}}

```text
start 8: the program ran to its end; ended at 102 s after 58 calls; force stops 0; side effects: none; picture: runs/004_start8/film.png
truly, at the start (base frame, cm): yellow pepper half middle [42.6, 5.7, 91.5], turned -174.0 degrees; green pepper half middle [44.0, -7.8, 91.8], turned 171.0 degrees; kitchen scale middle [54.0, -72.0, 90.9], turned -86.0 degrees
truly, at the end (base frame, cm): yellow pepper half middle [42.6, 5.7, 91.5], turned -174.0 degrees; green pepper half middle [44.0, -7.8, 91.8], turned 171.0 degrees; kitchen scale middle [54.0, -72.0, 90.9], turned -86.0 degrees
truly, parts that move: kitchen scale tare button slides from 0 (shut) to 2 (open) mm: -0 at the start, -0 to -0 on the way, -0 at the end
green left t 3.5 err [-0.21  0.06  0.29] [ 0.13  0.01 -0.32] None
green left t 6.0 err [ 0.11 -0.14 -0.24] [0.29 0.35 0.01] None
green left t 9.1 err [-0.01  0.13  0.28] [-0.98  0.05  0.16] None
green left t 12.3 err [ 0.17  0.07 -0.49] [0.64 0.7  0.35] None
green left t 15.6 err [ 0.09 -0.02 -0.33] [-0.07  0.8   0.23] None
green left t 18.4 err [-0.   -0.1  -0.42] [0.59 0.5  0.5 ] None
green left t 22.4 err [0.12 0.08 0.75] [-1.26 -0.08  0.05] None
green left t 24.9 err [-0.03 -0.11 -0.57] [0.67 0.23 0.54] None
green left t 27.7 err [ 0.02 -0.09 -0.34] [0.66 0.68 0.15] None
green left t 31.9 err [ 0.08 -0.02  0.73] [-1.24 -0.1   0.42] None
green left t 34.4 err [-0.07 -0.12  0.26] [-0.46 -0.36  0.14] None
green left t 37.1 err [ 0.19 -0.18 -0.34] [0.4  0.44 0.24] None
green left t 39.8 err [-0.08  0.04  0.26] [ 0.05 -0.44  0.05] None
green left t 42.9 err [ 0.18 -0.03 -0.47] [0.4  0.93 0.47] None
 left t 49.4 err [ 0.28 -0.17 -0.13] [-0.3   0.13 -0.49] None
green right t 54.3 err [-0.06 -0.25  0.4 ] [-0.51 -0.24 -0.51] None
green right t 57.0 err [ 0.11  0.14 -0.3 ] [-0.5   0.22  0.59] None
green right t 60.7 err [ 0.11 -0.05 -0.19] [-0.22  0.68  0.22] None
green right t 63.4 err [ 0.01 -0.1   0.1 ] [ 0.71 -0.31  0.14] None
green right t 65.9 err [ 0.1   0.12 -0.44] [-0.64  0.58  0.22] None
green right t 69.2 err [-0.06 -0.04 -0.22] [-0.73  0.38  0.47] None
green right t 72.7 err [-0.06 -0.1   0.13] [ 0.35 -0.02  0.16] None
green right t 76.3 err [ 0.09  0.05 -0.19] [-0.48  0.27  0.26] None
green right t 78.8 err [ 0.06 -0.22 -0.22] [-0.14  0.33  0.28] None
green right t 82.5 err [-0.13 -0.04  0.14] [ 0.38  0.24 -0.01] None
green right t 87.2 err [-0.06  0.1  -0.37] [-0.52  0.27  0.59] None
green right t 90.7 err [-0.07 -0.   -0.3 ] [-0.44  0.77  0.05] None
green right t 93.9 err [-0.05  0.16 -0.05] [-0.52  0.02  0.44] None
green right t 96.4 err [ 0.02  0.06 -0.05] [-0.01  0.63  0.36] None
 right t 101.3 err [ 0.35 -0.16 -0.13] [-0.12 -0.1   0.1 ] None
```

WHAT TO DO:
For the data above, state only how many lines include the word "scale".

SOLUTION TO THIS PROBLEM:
3